A man-bun sporting bartender with a baby face stops in front of us, knocking on the bar counter and asking what we’re drinking tonight.
Poppy orders two champagnes before I have a chance to protest.
“We’re celebrating tonight.” She places her clutch on the bar and grins.
“What are we celebrating?”
“Um, the fact that you’re here.” She makes a silly face, as if the reason were obvious. “And the fact that we’re going to get your life back on track.”
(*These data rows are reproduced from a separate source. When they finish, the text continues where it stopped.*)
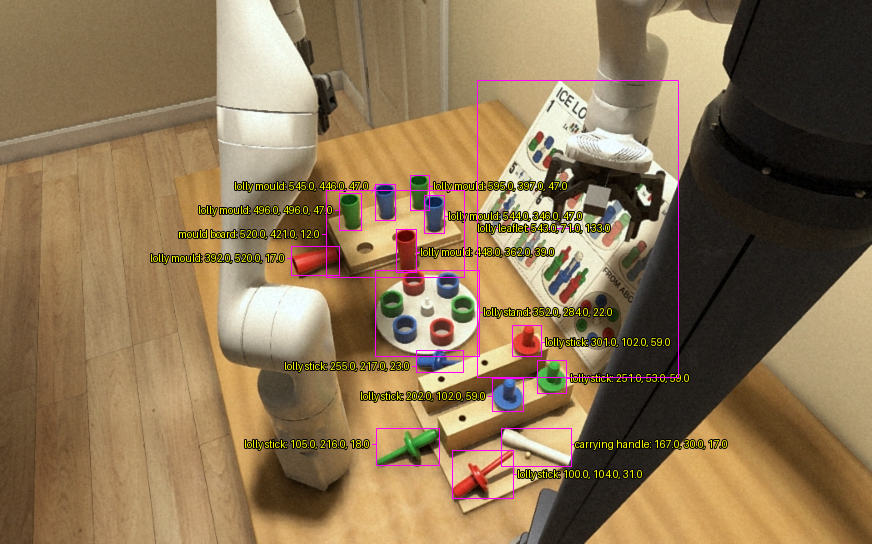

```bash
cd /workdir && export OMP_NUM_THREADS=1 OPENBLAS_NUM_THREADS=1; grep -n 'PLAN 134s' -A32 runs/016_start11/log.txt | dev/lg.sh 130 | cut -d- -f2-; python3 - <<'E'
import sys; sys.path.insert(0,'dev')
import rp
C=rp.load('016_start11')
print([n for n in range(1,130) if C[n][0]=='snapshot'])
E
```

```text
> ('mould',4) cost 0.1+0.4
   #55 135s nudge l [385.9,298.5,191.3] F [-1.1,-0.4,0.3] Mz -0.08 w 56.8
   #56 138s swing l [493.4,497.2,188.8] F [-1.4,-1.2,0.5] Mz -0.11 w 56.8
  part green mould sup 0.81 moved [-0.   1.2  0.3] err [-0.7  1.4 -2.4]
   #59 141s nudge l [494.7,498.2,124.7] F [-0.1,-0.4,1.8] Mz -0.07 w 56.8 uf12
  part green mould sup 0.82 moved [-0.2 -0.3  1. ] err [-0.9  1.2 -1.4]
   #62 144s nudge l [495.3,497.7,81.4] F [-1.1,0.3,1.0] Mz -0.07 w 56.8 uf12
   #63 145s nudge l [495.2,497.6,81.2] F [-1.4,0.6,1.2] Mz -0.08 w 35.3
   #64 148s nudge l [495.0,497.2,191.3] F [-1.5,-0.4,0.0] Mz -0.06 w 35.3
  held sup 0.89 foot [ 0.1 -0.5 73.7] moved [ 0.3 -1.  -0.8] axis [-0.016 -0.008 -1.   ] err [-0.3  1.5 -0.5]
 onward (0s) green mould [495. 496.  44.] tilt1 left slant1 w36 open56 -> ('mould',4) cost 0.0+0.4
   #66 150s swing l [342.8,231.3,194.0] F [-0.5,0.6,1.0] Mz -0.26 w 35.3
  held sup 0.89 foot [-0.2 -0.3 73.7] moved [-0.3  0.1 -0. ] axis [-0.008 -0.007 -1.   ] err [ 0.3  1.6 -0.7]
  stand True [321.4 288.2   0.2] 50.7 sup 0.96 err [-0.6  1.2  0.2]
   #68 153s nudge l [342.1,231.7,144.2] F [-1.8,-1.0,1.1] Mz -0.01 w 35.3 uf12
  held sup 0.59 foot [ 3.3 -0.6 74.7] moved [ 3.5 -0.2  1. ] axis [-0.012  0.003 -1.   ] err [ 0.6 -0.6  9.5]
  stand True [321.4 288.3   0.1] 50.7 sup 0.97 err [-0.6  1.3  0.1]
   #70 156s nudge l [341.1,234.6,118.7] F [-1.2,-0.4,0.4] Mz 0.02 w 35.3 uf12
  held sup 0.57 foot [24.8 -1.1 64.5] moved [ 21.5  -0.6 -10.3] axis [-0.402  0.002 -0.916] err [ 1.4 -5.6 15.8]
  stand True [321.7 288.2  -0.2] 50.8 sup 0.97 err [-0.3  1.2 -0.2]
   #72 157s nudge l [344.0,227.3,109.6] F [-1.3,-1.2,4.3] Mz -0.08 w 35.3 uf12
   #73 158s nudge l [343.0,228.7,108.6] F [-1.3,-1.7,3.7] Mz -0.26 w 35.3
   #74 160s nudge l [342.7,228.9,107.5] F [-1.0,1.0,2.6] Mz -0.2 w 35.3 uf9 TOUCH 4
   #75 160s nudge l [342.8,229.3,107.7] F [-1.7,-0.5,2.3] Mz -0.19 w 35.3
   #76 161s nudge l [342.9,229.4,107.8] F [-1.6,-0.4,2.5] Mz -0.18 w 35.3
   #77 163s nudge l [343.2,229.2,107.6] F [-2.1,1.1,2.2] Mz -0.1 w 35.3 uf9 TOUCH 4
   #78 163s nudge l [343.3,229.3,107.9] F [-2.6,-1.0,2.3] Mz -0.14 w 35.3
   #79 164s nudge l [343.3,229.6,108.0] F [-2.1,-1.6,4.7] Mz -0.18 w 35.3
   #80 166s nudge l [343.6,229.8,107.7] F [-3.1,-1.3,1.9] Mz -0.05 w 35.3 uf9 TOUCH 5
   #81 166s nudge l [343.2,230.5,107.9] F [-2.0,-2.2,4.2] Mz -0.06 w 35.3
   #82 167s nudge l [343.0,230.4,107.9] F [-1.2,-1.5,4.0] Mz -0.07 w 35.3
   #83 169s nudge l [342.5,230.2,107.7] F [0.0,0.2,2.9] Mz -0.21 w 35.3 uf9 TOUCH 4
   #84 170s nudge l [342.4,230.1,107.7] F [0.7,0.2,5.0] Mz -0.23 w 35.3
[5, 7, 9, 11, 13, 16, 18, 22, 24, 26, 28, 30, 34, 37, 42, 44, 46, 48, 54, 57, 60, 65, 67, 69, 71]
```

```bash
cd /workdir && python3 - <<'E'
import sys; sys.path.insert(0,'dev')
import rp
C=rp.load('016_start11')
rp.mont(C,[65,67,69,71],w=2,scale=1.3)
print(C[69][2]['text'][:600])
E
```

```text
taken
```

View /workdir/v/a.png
“Back on track?” I repeat. “I don’t know, P. I’m in a weird place. Trying to figure out what I want. Where I want to go. What I want to do. Asking myself the hard questions. And there’s so much I haven’t told you yet . . .”
The bartender returns with our drinks, and we lift our glasses.
“To Serena getting her life back,” Poppy toasts. She ignores my words and clinks her flute against mine. Taking a swig, her eyes dart over my shoulder. “Okay, don’t hate me. Don’t get mad . . .”
“Poppy.” My heart sinks, my voice low in my chest. “What. Did. You. Do?”
She slides off her barstool with finesse and disappears behind me into a sea of overdressed patrons, and when I see who takes her place, I want to vomit.
“Serena.” Keir sits beside me, pulling his barstool closer until his knee rests against my thigh.
I can’t breathe, and the room spins. When I turn to look for Poppy, it’s too late. She’s long gone. And I am beyond mad at her. I’m furious.